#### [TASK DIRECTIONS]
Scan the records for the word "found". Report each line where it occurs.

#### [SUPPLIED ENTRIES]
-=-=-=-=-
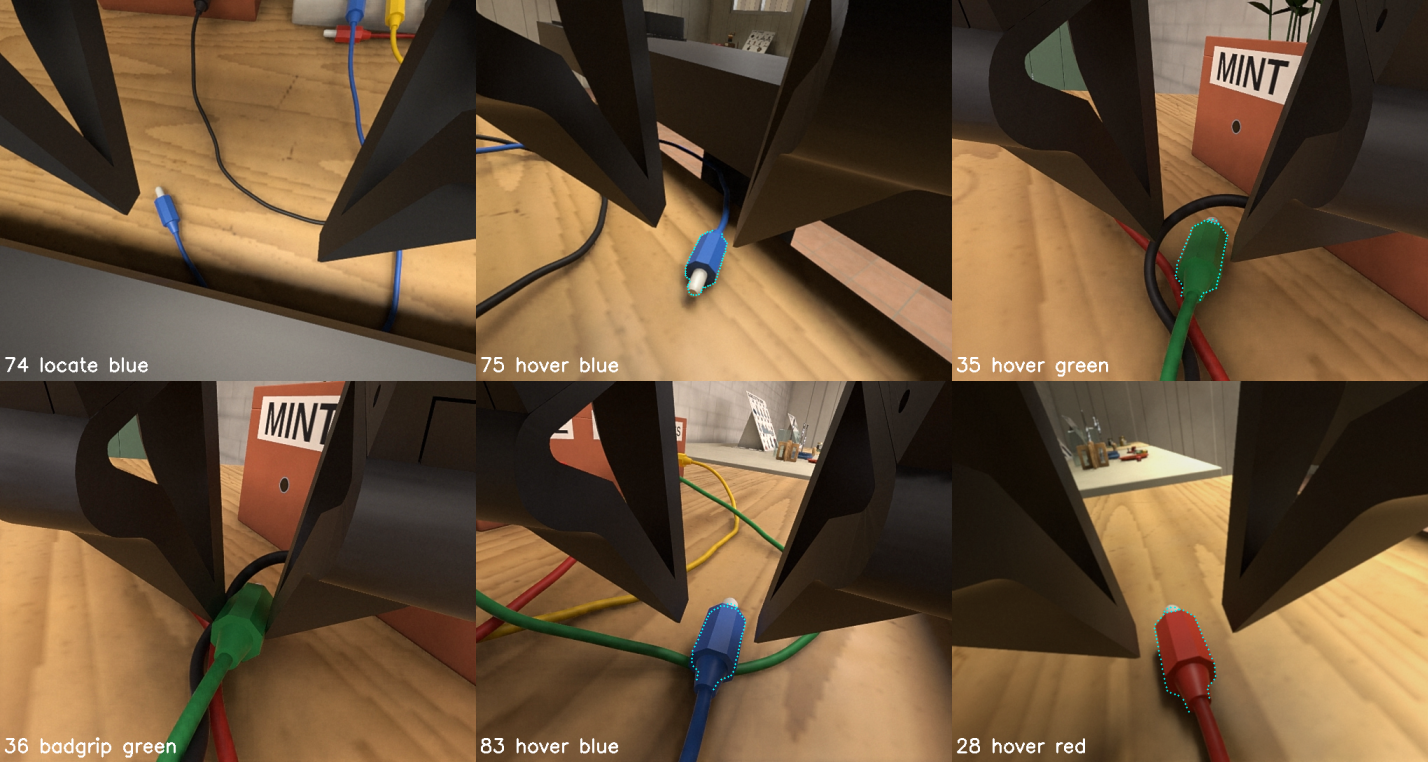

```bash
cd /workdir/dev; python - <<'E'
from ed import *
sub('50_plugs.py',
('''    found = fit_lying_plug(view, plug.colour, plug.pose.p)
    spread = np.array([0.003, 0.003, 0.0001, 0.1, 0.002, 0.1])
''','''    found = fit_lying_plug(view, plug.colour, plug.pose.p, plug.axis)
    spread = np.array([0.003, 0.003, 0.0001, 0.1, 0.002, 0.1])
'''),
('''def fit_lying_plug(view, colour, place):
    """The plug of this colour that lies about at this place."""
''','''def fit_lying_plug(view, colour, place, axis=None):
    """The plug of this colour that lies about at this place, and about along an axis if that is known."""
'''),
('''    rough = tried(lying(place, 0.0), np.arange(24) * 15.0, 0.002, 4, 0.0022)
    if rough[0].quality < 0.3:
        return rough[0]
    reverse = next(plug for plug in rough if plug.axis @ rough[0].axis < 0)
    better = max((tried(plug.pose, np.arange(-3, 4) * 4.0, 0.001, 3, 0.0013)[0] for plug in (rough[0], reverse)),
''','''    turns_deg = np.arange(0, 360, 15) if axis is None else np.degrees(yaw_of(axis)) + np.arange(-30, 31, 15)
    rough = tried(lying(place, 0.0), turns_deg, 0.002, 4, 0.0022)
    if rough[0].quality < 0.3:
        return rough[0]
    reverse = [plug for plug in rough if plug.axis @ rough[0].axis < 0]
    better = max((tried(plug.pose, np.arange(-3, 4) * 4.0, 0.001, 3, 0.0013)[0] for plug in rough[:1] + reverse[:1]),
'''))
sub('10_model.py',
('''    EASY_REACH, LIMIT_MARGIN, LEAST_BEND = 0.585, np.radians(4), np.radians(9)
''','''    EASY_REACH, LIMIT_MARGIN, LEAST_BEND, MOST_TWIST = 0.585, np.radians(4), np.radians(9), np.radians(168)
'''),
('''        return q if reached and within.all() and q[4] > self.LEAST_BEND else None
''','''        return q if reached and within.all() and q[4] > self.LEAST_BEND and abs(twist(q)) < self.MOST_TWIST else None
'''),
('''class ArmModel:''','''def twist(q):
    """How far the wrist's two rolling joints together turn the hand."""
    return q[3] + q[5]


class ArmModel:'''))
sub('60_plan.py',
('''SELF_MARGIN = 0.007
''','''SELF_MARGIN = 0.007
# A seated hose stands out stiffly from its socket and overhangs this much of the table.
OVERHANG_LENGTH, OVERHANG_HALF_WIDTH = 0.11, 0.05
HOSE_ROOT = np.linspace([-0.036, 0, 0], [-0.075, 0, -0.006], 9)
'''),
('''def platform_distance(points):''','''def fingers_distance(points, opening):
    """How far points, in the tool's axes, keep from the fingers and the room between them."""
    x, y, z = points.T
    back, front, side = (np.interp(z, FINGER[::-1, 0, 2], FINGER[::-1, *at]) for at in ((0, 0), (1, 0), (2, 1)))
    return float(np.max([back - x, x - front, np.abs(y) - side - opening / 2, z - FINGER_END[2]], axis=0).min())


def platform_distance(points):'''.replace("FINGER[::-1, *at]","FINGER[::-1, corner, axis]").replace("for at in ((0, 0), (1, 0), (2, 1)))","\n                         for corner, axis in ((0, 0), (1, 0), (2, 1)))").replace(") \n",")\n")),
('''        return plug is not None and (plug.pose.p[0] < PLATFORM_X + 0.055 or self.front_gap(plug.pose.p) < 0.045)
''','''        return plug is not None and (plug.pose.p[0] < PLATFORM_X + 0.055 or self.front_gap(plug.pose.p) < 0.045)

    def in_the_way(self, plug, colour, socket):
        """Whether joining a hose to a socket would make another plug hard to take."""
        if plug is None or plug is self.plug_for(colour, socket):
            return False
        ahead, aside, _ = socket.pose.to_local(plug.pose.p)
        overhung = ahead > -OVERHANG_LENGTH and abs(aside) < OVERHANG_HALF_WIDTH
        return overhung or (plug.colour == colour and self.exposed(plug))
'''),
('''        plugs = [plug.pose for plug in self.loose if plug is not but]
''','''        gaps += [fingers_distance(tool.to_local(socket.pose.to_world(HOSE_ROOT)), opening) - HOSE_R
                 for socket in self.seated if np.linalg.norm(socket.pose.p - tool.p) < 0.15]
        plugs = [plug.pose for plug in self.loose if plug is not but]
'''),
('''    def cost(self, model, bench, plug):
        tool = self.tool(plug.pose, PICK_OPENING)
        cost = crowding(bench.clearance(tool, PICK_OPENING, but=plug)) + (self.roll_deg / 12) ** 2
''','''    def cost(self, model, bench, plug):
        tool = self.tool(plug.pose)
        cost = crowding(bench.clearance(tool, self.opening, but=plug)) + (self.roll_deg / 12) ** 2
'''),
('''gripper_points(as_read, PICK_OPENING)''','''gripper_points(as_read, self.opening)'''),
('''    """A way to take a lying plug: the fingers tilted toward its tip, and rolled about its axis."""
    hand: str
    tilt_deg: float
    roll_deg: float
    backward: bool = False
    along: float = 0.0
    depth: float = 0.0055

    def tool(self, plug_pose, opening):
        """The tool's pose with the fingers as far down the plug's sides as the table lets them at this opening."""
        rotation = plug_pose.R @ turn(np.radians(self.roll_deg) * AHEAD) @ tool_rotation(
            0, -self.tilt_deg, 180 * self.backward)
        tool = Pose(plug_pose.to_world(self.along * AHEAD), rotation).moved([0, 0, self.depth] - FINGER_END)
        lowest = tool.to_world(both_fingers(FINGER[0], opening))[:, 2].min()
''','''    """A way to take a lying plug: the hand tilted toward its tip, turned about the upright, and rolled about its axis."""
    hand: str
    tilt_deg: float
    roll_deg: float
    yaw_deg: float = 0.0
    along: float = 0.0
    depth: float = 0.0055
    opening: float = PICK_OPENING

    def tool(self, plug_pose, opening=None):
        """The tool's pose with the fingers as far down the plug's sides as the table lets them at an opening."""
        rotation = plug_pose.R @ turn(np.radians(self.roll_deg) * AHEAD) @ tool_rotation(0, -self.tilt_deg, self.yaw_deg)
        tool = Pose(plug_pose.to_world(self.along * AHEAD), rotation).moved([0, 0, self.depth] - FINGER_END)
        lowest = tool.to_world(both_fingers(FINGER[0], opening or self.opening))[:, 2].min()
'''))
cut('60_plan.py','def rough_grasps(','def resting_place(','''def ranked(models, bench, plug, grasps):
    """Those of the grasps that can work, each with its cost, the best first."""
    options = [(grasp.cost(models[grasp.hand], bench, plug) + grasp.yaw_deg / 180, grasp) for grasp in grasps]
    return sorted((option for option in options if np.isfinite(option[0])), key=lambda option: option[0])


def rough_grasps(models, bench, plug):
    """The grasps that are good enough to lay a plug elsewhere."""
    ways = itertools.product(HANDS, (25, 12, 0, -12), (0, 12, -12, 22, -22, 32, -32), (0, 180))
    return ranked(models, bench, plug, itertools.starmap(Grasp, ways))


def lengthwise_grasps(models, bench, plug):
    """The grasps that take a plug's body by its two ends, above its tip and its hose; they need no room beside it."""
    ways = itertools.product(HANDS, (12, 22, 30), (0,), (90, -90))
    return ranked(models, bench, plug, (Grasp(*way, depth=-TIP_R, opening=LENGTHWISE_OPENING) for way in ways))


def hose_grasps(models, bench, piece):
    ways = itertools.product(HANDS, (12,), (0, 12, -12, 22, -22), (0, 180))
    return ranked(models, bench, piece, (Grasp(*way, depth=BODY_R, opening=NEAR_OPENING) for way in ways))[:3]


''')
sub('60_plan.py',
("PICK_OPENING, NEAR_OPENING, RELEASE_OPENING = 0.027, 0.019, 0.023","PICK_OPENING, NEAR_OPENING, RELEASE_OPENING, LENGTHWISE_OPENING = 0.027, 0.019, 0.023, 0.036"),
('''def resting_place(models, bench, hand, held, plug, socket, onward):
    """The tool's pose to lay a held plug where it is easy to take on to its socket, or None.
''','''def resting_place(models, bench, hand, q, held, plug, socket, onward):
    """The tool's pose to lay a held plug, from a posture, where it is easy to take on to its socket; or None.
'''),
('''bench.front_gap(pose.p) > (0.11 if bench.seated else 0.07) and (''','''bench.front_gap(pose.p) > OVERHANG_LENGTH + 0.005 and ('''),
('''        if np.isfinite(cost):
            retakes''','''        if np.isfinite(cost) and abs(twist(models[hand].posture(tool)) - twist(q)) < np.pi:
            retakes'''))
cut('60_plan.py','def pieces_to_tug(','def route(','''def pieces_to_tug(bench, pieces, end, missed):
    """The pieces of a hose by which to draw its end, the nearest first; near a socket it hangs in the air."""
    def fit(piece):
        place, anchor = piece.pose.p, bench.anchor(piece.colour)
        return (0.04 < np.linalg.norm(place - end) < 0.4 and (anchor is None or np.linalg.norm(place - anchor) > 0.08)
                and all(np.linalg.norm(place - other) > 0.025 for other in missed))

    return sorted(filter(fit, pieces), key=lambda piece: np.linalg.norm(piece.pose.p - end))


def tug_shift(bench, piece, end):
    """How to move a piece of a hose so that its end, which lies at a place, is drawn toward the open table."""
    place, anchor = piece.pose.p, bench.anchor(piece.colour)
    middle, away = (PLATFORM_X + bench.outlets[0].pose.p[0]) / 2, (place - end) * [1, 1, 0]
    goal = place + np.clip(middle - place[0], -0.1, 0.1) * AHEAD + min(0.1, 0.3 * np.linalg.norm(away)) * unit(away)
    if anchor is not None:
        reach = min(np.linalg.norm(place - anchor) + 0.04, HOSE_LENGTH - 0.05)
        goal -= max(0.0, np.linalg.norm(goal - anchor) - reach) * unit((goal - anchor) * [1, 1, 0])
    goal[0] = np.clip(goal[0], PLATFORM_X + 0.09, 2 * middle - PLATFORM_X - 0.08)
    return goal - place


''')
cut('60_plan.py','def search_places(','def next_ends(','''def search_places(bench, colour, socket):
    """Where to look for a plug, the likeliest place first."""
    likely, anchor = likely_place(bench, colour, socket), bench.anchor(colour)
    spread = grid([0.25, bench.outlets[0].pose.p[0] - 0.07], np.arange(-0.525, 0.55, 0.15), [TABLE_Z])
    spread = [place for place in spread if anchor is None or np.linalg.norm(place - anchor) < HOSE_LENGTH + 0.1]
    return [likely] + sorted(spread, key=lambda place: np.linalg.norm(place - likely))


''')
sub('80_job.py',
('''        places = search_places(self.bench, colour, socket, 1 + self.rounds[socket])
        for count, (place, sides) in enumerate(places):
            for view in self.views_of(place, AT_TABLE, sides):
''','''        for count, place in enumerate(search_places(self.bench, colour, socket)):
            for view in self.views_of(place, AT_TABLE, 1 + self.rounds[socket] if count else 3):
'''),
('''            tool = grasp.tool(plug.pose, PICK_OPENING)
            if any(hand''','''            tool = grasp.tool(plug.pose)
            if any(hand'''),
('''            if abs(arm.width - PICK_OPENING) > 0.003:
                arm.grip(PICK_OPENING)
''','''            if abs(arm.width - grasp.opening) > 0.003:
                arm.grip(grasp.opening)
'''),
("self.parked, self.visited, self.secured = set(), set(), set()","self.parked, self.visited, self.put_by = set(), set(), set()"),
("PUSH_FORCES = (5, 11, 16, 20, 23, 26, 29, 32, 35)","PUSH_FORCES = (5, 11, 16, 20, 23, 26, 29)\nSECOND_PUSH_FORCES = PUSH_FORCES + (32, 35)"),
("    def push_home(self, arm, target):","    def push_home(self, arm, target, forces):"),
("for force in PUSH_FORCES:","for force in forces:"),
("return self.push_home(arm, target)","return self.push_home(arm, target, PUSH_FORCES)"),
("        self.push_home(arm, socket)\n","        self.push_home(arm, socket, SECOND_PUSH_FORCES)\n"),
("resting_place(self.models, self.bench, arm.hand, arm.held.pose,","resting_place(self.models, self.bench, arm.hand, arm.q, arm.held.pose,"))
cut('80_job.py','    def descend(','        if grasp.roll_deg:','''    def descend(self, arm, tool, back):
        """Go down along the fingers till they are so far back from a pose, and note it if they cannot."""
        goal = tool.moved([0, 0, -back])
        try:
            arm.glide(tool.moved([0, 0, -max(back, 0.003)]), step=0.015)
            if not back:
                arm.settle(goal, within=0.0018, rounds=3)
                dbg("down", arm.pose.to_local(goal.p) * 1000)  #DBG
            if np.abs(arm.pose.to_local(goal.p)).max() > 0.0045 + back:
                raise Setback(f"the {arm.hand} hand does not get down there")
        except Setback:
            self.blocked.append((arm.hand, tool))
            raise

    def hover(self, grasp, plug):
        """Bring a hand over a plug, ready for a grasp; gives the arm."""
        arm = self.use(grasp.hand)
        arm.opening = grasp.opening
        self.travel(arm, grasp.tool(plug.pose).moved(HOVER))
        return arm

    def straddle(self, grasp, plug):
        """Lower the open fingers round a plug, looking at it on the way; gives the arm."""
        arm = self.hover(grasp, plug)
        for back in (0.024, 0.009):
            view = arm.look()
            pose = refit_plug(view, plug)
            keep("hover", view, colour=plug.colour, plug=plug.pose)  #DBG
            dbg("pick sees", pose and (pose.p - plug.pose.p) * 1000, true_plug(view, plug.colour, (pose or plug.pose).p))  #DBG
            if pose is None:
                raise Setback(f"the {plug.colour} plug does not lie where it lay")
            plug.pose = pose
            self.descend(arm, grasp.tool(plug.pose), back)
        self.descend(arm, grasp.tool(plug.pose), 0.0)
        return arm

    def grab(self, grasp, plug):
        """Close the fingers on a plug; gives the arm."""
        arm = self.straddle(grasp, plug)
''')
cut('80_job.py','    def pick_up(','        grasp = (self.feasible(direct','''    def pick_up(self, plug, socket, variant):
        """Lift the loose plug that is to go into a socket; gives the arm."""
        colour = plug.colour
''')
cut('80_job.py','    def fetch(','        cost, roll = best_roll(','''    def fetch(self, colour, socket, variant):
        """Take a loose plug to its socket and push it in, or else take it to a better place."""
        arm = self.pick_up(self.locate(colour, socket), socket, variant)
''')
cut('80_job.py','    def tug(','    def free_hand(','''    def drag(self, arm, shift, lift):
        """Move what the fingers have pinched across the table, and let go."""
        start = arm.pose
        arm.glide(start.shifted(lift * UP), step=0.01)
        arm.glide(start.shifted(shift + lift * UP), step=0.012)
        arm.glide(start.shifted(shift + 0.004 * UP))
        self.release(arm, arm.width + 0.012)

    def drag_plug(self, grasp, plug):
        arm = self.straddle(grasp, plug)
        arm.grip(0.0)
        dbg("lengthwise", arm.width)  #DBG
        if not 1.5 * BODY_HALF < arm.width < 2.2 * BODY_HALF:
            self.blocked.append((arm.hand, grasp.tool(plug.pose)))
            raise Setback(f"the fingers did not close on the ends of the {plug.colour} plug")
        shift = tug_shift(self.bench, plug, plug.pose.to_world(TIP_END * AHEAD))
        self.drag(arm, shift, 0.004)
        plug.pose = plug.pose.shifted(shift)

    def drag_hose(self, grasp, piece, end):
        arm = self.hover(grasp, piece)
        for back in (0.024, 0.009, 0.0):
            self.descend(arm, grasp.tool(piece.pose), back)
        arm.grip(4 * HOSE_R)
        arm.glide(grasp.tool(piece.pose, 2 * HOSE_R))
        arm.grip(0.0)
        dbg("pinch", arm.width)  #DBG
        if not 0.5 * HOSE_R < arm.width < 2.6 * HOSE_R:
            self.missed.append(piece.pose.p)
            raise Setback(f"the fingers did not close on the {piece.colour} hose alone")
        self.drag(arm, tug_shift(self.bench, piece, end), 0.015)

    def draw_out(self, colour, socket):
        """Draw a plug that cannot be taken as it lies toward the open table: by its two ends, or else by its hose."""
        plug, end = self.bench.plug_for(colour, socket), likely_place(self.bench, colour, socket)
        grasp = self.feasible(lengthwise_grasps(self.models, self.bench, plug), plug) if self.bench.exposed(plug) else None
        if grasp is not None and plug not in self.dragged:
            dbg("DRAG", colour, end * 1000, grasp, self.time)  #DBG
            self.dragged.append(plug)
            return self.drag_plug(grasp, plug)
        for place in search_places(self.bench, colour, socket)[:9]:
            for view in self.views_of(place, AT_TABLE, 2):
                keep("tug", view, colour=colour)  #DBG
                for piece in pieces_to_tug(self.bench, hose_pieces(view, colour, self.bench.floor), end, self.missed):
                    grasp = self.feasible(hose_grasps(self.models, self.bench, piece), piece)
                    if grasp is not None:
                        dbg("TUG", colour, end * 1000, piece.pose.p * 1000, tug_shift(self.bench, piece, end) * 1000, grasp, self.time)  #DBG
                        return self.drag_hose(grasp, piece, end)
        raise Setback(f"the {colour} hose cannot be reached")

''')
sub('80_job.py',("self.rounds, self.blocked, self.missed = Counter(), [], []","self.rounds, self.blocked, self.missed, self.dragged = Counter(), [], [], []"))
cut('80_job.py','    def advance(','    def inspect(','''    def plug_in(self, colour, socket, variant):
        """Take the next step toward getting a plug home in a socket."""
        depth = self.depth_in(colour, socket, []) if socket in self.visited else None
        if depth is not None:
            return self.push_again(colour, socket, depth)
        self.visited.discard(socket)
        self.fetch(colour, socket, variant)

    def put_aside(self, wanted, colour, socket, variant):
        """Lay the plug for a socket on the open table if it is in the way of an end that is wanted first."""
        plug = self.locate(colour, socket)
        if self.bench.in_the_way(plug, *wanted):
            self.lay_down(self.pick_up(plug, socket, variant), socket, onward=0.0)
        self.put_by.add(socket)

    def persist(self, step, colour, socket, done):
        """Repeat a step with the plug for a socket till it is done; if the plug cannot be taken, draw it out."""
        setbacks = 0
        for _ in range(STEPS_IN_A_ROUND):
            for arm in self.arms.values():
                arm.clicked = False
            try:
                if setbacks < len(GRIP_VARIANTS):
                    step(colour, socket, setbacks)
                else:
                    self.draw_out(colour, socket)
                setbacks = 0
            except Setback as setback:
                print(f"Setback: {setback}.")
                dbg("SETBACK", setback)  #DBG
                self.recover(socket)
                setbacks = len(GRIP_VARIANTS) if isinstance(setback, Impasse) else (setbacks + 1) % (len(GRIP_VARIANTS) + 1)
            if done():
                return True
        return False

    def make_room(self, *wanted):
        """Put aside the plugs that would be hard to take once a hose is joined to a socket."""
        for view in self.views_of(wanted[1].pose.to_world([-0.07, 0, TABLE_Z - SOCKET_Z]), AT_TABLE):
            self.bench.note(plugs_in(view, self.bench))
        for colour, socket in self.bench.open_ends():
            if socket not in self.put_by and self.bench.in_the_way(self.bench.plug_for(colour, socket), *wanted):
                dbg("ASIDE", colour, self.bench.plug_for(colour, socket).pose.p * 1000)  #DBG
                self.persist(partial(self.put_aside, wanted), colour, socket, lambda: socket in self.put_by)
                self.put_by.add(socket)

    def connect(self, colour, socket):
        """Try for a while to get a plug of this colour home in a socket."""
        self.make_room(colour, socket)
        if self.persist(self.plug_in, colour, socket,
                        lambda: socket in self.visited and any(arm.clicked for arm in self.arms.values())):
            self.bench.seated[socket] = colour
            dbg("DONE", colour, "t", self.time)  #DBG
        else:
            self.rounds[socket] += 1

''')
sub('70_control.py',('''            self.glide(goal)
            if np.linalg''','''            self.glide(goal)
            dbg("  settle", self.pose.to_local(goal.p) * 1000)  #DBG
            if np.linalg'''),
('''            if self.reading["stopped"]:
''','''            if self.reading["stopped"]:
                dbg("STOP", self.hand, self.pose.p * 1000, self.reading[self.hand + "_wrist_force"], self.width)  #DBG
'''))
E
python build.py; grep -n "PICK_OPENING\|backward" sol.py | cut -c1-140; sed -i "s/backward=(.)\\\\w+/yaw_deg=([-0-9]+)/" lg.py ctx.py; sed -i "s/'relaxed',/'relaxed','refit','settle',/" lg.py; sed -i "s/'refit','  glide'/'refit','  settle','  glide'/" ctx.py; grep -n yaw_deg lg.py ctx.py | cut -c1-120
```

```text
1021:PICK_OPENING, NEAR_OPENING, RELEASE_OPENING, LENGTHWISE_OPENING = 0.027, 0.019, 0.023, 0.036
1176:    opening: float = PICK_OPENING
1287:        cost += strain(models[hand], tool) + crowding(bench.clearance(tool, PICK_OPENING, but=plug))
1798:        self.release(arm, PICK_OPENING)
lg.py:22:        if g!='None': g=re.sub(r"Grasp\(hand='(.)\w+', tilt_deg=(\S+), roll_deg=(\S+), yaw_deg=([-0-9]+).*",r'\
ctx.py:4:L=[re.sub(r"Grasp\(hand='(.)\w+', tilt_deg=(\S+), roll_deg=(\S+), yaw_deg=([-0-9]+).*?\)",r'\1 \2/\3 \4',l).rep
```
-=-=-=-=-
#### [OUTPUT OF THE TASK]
('''    found = fit_lying_plug(view, plug.colour, plug.pose.p)
''','''    found = fit_lying_plug(view, plug.colour, plug.pose.p, plug.axis)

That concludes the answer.